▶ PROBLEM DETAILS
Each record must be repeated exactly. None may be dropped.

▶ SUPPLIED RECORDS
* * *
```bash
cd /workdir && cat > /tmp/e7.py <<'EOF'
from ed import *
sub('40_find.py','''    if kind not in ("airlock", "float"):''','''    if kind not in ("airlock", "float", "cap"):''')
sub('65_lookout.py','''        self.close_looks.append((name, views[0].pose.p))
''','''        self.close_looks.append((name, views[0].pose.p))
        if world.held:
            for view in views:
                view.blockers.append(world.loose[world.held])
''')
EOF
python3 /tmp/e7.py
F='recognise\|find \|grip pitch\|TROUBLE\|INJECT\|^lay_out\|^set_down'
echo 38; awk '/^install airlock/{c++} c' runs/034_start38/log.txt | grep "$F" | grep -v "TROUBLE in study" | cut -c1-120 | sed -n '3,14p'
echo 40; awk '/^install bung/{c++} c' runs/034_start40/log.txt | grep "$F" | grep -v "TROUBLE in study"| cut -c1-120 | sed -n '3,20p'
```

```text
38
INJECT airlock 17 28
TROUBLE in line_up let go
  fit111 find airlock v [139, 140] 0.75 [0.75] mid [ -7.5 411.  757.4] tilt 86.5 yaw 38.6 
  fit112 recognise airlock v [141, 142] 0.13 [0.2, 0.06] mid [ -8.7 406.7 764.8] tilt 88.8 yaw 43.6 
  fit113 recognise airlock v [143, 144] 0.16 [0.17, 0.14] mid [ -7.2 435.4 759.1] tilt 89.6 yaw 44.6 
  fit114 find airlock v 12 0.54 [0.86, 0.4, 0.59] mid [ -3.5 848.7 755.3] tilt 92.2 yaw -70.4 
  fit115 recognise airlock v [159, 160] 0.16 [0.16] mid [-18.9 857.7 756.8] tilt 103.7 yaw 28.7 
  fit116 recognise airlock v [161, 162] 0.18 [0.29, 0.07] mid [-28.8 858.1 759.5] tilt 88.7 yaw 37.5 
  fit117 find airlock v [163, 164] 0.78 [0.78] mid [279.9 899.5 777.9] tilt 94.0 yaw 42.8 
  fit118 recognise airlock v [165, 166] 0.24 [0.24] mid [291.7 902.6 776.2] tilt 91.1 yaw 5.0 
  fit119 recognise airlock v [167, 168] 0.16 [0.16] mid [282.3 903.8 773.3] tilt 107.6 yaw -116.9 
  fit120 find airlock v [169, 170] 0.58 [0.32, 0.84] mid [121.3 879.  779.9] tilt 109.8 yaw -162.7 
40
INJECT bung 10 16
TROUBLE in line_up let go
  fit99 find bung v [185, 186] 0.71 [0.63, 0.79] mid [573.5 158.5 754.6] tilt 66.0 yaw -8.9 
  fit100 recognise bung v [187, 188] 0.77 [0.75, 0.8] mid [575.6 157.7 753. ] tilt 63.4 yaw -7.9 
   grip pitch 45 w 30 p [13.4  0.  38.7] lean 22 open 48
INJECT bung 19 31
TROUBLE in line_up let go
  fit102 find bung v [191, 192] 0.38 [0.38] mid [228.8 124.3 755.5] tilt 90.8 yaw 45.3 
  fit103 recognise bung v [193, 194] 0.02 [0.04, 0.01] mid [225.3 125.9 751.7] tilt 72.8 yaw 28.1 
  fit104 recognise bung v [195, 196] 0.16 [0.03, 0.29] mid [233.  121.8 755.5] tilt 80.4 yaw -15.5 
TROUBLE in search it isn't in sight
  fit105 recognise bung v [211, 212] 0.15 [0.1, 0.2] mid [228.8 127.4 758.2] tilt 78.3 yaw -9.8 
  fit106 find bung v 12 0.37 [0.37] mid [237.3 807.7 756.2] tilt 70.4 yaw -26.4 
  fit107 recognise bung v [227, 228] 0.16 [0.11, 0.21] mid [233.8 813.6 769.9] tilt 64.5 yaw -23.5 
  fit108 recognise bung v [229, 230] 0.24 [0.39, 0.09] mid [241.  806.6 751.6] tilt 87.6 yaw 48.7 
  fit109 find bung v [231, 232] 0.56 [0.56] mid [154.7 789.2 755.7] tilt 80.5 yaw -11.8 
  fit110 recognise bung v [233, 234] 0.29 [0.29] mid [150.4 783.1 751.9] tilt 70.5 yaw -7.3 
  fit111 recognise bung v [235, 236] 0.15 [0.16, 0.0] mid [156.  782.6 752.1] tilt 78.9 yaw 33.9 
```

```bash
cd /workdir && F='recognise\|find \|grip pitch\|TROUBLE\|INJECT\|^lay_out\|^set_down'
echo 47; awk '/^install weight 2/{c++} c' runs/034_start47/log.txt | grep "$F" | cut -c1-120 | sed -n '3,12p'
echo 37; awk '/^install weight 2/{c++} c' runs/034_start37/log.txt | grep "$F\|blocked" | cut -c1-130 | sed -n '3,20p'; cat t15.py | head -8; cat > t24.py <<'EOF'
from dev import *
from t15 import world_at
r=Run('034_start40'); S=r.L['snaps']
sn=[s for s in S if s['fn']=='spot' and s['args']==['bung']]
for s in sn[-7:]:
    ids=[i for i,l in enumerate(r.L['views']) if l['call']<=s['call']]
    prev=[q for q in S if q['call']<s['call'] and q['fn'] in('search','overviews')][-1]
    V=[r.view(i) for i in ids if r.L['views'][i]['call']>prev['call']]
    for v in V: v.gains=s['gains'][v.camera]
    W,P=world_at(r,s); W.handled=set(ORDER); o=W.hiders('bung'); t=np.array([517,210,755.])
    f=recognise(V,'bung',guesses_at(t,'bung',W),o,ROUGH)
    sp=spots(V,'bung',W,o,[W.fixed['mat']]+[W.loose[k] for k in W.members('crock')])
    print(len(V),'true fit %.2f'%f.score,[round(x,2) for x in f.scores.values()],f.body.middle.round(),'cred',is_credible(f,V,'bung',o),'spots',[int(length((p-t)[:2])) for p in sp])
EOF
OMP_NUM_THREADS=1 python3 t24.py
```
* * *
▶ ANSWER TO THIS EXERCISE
```bash
cd /workdir && cat > /tmp/e7.py <<'EOF'
from ed import *
sub('40_find.py','''    if kind not in ("airlock", "float"):''','''    if kind not in ("airlock", "float", "cap"):''')
sub('65_lookout.py','''        self.close_looks.append((name, views[0].pose.p))
''','''        self.close_looks.append((name, views[0].pose.p))
        if world.held:
            for view in views:
                view.blockers.append(world.loose[world.held])
''')
EOF
python3 /tmp/e7.py
F='recognise\|find \|grip pitch\|TROUBLE\|INJECT\|^lay_out\|^set_down'
echo 38; awk '/^install airlock/{c++} c' runs/034_start38/log.txt | grep "$F" | grep -v "TROUBLE in study" | cut -c1-120 | sed -n '3,14p'
echo 40; awk '/^install bung/{c++} c' runs/034_start40/log.txt | grep "$F" | grep -v "TROUBLE in study"| cut -c1-120 | sed -n '3,20p'
```

```text
38
INJECT airlock 17 28
TROUBLE in line_up let go
  fit111 find airlock v [139, 140] 0.75 [0.75] mid [ -7.5 411.  757.4] tilt 86.5 yaw 38.6 
  fit112 recognise airlock v [141, 142] 0.13 [0.2, 0.06] mid [ -8.7 406.7 764.8] tilt 88.8 yaw 43.6 
  fit113 recognise airlock v [143, 144] 0.16 [0.17, 0.14] mid [ -7.2 435.4 759.1] tilt 89.6 yaw 44.6 
  fit114 find airlock v 12 0.54 [0.86, 0.4, 0.59] mid [ -3.5 848.7 755.3] tilt 92.2 yaw -70.4 
  fit115 recognise airlock v [159, 160] 0.16 [0.16] mid [-18.9 857.7 756.8] tilt 103.7 yaw 28.7 
  fit116 recognise airlock v [161, 162] 0.18 [0.29, 0.07] mid [-28.8 858.1 759.5] tilt 88.7 yaw 37.5 
  fit117 find airlock v [163, 164] 0.78 [0.78] mid [279.9 899.5 777.9] tilt 94.0 yaw 42.8 
  fit118 recognise airlock v [165, 166] 0.24 [0.24] mid [291.7 902.6 776.2] tilt 91.1 yaw 5.0 
  fit119 recognise airlock v [167, 168] 0.16 [0.16] mid [282.3 903.8 773.3] tilt 107.6 yaw -116.9 
  fit120 find airlock v [169, 170] 0.58 [0.32, 0.84] mid [121.3 879.  779.9] tilt 109.8 yaw -162.7 
40
INJECT bung 10 16
TROUBLE in line_up let go
  fit99 find bung v [185, 186] 0.71 [0.63, 0.79] mid [573.5 158.5 754.6] tilt 66.0 yaw -8.9 
  fit100 recognise bung v [187, 188] 0.77 [0.75, 0.8] mid [575.6 157.7 753. ] tilt 63.4 yaw -7.9 
   grip pitch 45 w 30 p [13.4  0.  38.7] lean 22 open 48
INJECT bung 19 31
TROUBLE in line_up let go
  fit102 find bung v [191, 192] 0.38 [0.38] mid [228.8 124.3 755.5] tilt 90.8 yaw 45.3 
  fit103 recognise bung v [193, 194] 0.02 [0.04, 0.01] mid [225.3 125.9 751.7] tilt 72.8 yaw 28.1 
  fit104 recognise bung v [195, 196] 0.16 [0.03, 0.29] mid [233.  121.8 755.5] tilt 80.4 yaw -15.5 
TROUBLE in search it isn't in sight
  fit105 recognise bung v [211, 212] 0.15 [0.1, 0.2] mid [228.8 127.4 758.2] tilt 78.3 yaw -9.8 
  fit106 find bung v 12 0.37 [0.37] mid [237.3 807.7 756.2] tilt 70.4 yaw -26.4 
  fit107 recognise bung v [227, 228] 0.16 [0.11, 0.21] mid [233.8 813.6 769.9] tilt 64.5 yaw -23.5 
  fit108 recognise bung v [229, 230] 0.24 [0.39, 0.09] mid [241.  806.6 751.6] tilt 87.6 yaw 48.7 
  fit109 find bung v [231, 232] 0.56 [0.56] mid [154.7 789.2 755.7] tilt 80.5 yaw -11.8 
  fit110 recognise bung v [233, 234] 0.29 [0.29] mid [150.4 783.1 751.9] tilt 70.5 yaw -7.3 
  fit111 recognise bung v [235, 236] 0.15 [0.16, 0.0] mid [156.  782.6 752.1] tilt 78.9 yaw 33.9 
```

```bash
cd /workdir && F='recognise\|find \|grip pitch\|TROUBLE\|INJECT\|^lay_out\|^set_down'
echo 47; awk '/^install weight 2/{c++} c' runs/034_start47/log.txt | grep "$F" | cut -c1-120 | sed -n '3,12p'
echo 37; awk '/^install weight 2/{c++} c' runs/034_start37/log.txt | grep "$F\|blocked" | cut -c1-130 | sed -n '3,20p'; cat t15.py | head -8; cat > t24.py <<'EOF'
from dev import *
from t15 import world_at
r=Run('034_start40'); S=r.L['snaps']
sn=[s for s in S if s['fn']=='spot' and s['args']==['bung']]
for s in sn[-7:]:
    ids=[i for i,l in enumerate(r.L['views']) if l['call']<=s['call']]
    prev=[q for q in S if q['call']<s['call'] and q['fn'] in('search','overviews')][-1]
    V=[r.view(i) for i in ids if r.L['views'][i]['call']>prev['call']]
    for v in V: v.gains=s['gains'][v.camera]
    W,P=world_at(r,s); W.handled=set(ORDER); o=W.hiders('bung'); t=np.array([517,210,755.])
    f=recognise(V,'bung',guesses_at(t,'bung',W),o,ROUGH)
    sp=spots(V,'bung',W,o,[W.fixed['mat']]+[W.loose[k] for k in W.members('crock')])
    print(len(V),'true fit %.2f'%f.score,[round(x,2) for x in f.scores.values()],f.body.middle.round(),'cred',is_credible(f,V,'bung',o),'spots',[int(length((p-t)[:2])) for p in sp])
EOF
OMP_NUM_THREADS=1 python3 t24.py
```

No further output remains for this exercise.